Good luck with this one!
Post # 10
My EX husband was a mama’s boy. Hence, the EX. She would massage his head when she would come over our place.. I got sick to my stomach. The kicker was.. I asked my ex before we split up a hypothetical question.. if his mother and i were drowning, who would he save? he didn’t answer. I filed the divorce papers a month later. Good luck, girl!
Post # 11
He does put me first. It’s her behavior that annoys me more than anything else. And he did tell me that once we’re married, the bank account closes. It’s just “easier” for them to pay each other back for things (because, you know, we can’t just treat her to dinner when we go out). And that’s not an excuse, because as you could probably tell from my original post, I think it’s ridiculous. Neither of my parents have ever had access to my bank account.
Post # 12
To be fair, I still have an account my dad has access to, he doesn’t go in there unless he has to for some reason (usually I ask him to). We just use it to help each other out sometimes since we both don’t make a lot and get paid on vastly different schedules. Also he administrates the paying of my student loans since I’m abroad and makes it way less of a PITA. I dump the money in, he writes the actual check and whatnot.
Just pointing out it isn’t the most unreasonable thing ever to share an account with a parent, I guess.
But yeah, agreed with PP, I’d probably confront him on that before making any serious commitments. Make sure he’d always put me first, etc. I have the opposite situation myself, I always have to ask Fiance to be nicer to his mom.
Post # 13
@nursemel: I absolutely do want to sign up for it. Because, yeah, this aspect is annoying, but he’s also the most carring, funny, smartest, goofy, attractive man I have ever met in my life. He makes me feel loved and special every day, even when I’m in a cruddy mood and being a total b*tch to him.
I guess the point of my post was to maybe find someone who could commiserate with me about this.
Post # 14
@CherryA: Well maybe sit him down for a serious talk. Start if off by saying your realize how important his mother is to him and you admire that he loves his mother so much BUT…a successful marriage has no room for another person butting in, making decisions and giving unwanted advice all the time. Let him know your concerns about his mother in regards to your marriage. Tell him that him still having an acct that she has access to really concerns you and the fact that you are both planning your wedding should be a sign that either that account is closed or she no longer have access. That this stage of his life is preparing for a life with YOU, not his mother caring for him.
Make sure you let him know that you love his mother and are no way trying to keep him away from her or anything like that, but that you are not only planning the wedding, but the marriage as well and this is something that could cause some serious bumps in the road later on.
Post # 15
Not to the point where it’s a negative, but Fiance, and actually, I think all my exes, respect their moms a lot.
I see it as a bad sign when a man doesn’t respect his mom, unless she’s done something really horrible.

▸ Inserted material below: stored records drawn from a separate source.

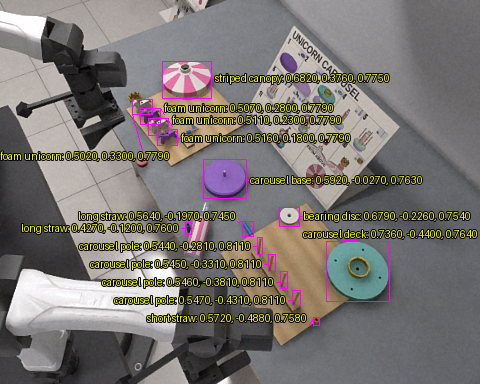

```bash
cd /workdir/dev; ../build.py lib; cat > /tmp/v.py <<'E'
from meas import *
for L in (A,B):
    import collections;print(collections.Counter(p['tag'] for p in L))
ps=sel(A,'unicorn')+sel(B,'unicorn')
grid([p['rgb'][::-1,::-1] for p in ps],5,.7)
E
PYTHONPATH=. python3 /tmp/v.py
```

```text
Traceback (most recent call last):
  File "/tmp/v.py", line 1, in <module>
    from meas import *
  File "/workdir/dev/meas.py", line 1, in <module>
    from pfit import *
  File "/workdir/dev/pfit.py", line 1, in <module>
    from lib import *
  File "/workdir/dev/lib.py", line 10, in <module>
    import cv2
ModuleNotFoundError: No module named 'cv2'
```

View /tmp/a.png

ETA: Sounds like your guy’s mom is too intrusive. I think. Why would she need access to his bank account? Like full access, not just withdrawal privileges?
FI’s mom always has opinions on anything he tells her he does or is planning to do, and they have pet names for each other (not as cringe-worthy as “baby boy,” but a pet name can be just that). She has had withdrawal-only privileges on one account before because it was the easiest way at that time to give her the money he wants to give her (he takes care of her financially…yes I am comfy with that). It’s not a problem for us because he will never say “we/I have to do what my mom wishes”. He can be very firm with her when it really matters – he can absolutely say “No” to her if he wants, no matter what she does. He also has the wisdom to avoid many topics that she doesn’t need to know about and proclaim her opinion on.
Since Fiance cares for his mom financially, in some ways I see this as how I can expect him to care for our future kids. He’s a good son so I think he’ll make a good father.
Post # 16
Mixing in-laws and finances just sounds like it’s going to turn out poorly in one way or another.